You assume that alcohol is the problem; whereas often, even though I could be wrong; excess drinking is more often a symptom of other problems (stress, anxiety, depression, social pressure, etc.) Getting rid of symptoms does not heal the problem.
Edit for @AtlasLion ("posting too fast - please slow down"): I'm at the point where, at my levels, I feel that it is alarmism. I get that drinking alcohol is never risk-free, but by the same logic, standing outside under a tree is never risk-free. A car ride is never risk-free. Using a cell phone in public is never risk-free. Meeting a stranger is not risk-free. Taking a vaccine is not risk-free. Getting married is certainly not risk-free. It's that kind of risk in my mind.
> I keep it to a single drink and can go weeks with them in my fridge without taking a swig.
Are you me? But really, in my experience, (and I’m nearly double the legal drinking age) we are the minority. When I was college age (even though I didn’t do the standard US 4 year stint, but was adjacent to it and all the fraternity etc shenanigans that come with it) it was about rage bingeing. Now amongst my professional friends and colleagues, some of whom are parents, I am the _only_ one either not drinking or stopping after just one. I prefer driving myself everywhere because inevitably someone wants another round when I want to get back to my kids before bedtime, or we’re on the way home from a remote trip and I don’t want to ride with someone that’s already sloshed and wants to bring a “road soda” with them. I kind of dread work trips because while I do like many of my colleagues, there is way too much alcohol consumption, like, late nights every night for a week straight.
People become skilled at hiding their inebriated state, and like pathological liars, believe themselves that they “aren’t that drunk”.
I do hope it’s just the bubble I grew up in because I want to think there’s a pathway to teaching my kids there is a responsible way to enjoy it without making it a competition, identity or escape. But it’s hard for me to believe my experience is very far outside the norm.
> excess drinking is more often a symptom of other problems (stress, anxiety, depression, social pressure, etc.)
I believe it.
> Getting rid of symptoms does not heal the problem.
Looking the other way while people are actively hurting themselves with the wrong medication or dose doesn’t help either.
I’m not saying we need a teetotaling prohibition. But I actually am grateful that there is a two drink limit at the breweries where I live (even if it was installed for the wrong reasons) because it cuts down on the bs I described above.
Like many things I’m sure it comes down to education, not to mention other cultural things like religion and puritanism, paired with youthful rebellion breeding dysfunctional coming of age.
And finally, like with anything else it’s the dose that makes the poison, and not a binary question of allowed or banned, but where a sensible limit can be found.
I don't want to reveal my age on Hacker News, but I'll just say that I reached the legal drinking age within the last five years, and have never had any issues with alcoholism. I have no idea what a hangover feels like (or have ever had trouble standing) despite my primary drink of choice being whiskey (80 proof, give or take). Even if we may appear to be Unicorns...

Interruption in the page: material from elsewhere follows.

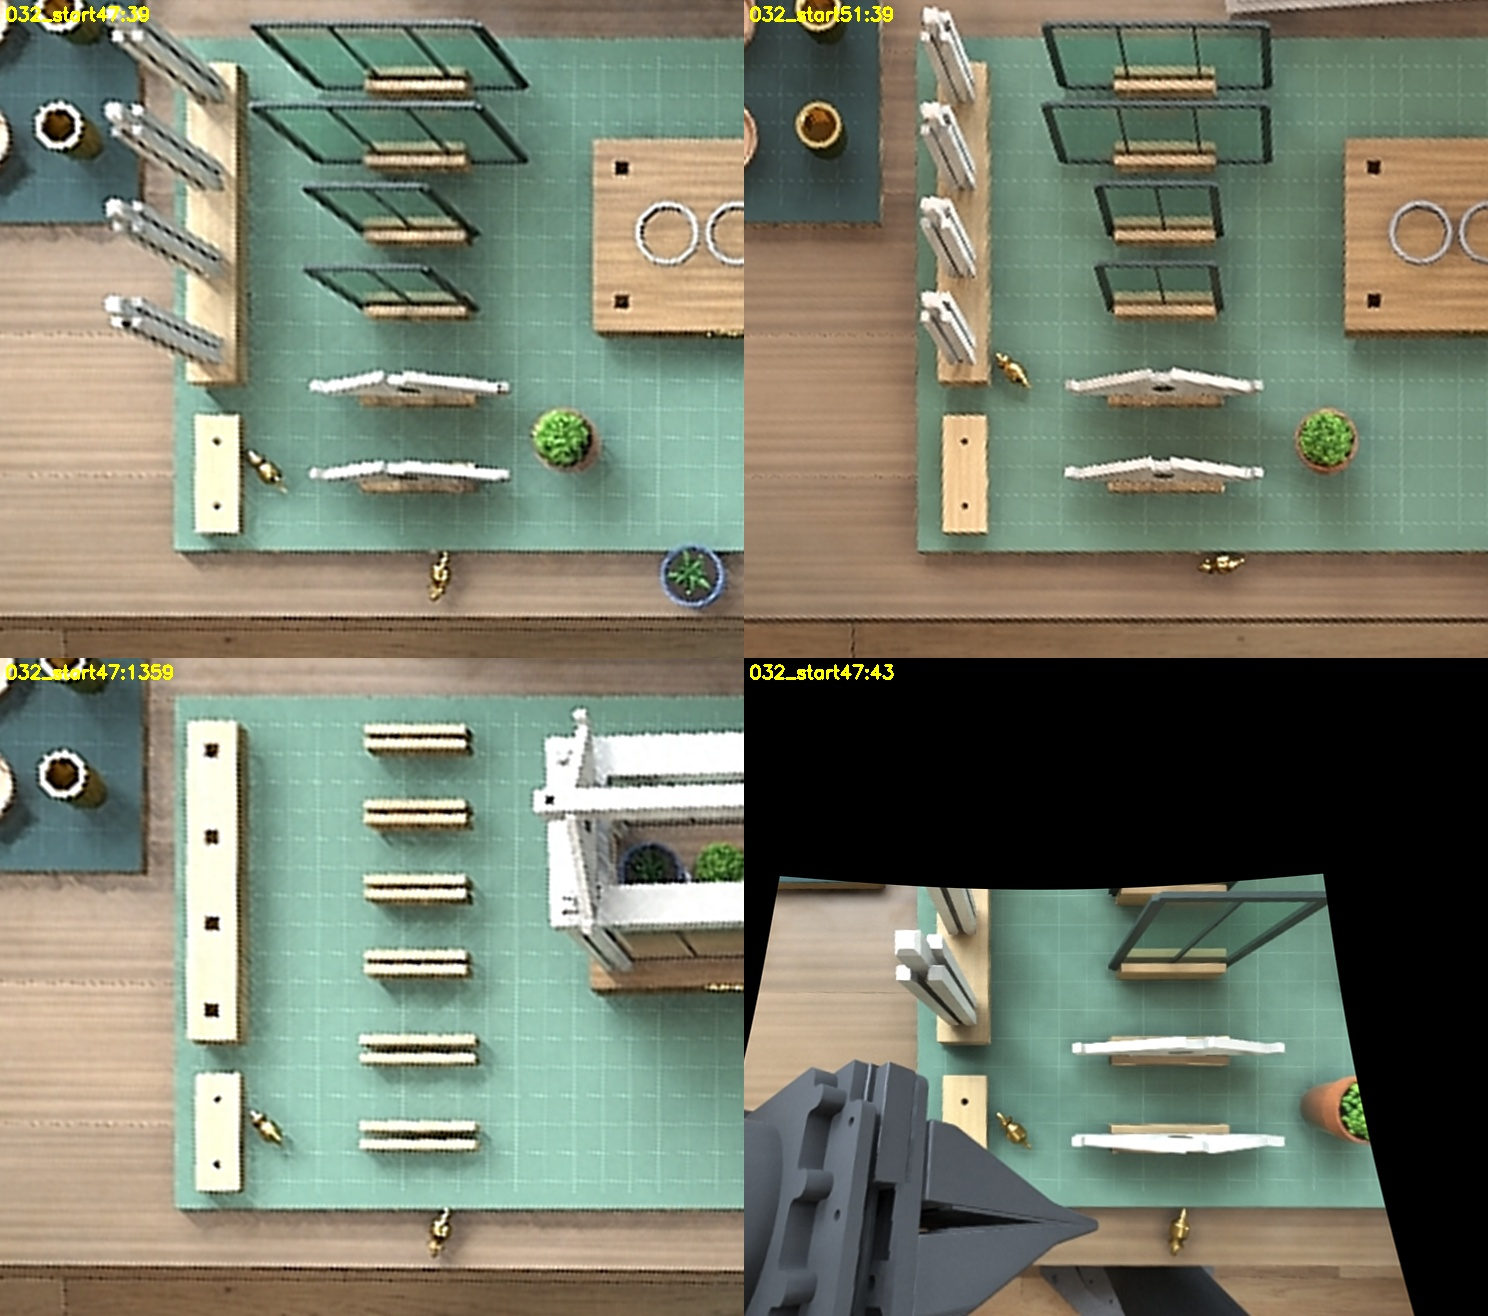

> I do hope it’s just the bubble I grew up in because I want to think there’s a pathway to teaching my kids there is a responsible way to enjoy it without making it a competition, identity or escape. But it’s hard for me to believe my experience is very far outside the norm.
That is sad. I would hope that the "Squeaky wheel gets the grease" analogy applies here, but I'm not sure. The NIH seems hopeful even if the numbers are still bad: "In 2018, two-thirds of adults aged 18 and over consumed alcohol in the past year. In 2018, 5.1% of adults engaged in heavy drinking in the past year, 15.5% engaged in moderate drinking, 45.7% engaged in light drinking, and 33.7% did not consume alcohol." 5.1% is still a lot of people, but it shows that the heavy drinkers are about... 8% of all drinkers.
However, the negative view would be that 1 in 7 people in my home state (Minnesota) has had a DWI on their record at some point. DWI does not strictly speaking require 0.08% or even alcohol specifically though. The average first-time intoxication level is 0.148%, repeat offenders 0.166%, which takes... a lot of drinks. If I was a 100-lb woman, that would take about three to hit. But for me, that would take more like... six or seven. Which I freely admit does make my struggle lower than others - my weight makes the intoxication level from one or two drinks very small compared to others.
> Looking the other way while people are actively hurting themselves with the wrong medication or dose doesn’t help either.
I personally wish that our Age ID system was expanded so that there was a hashed database of driver's licenses not permitted to purchase alcohol or who could only purchase small amounts, that a court (or a voluntary listing) could add a person to. The hashed list would then be downloaded for offline use weekly by breweries and alcohol stores. If a person's ID went through the hashing algorithm and matched a hash on the list, the sale would be denied or restricted (to say, one drink). This would not put any impositions on people who do not struggle with drinking, would not harm anonymity or privacy, but would assist with self-control for those who need it or are interested.
This is especially important because 10% of Americans (or, about 14% of the drinking population) buys 60% of the alcohol.
In my experience alcoholics and drunkards are a very small minority - as in I don't know anybody. Zero, and I'm not a mormon. So shall we forbid it your way or let it just be my way? That's why there are official statistics (NIH, NHS, or whatever every country calls them), to use them and not rely on some person own agenda. And instead of recommending a rehash of a failed policy (prohibition, war on drugs, etc) we should rather recommend treatment for those needing it. Or is this the same discussion as with the US public healthcare, where we would implement anything else than actually solving problems for those with problems?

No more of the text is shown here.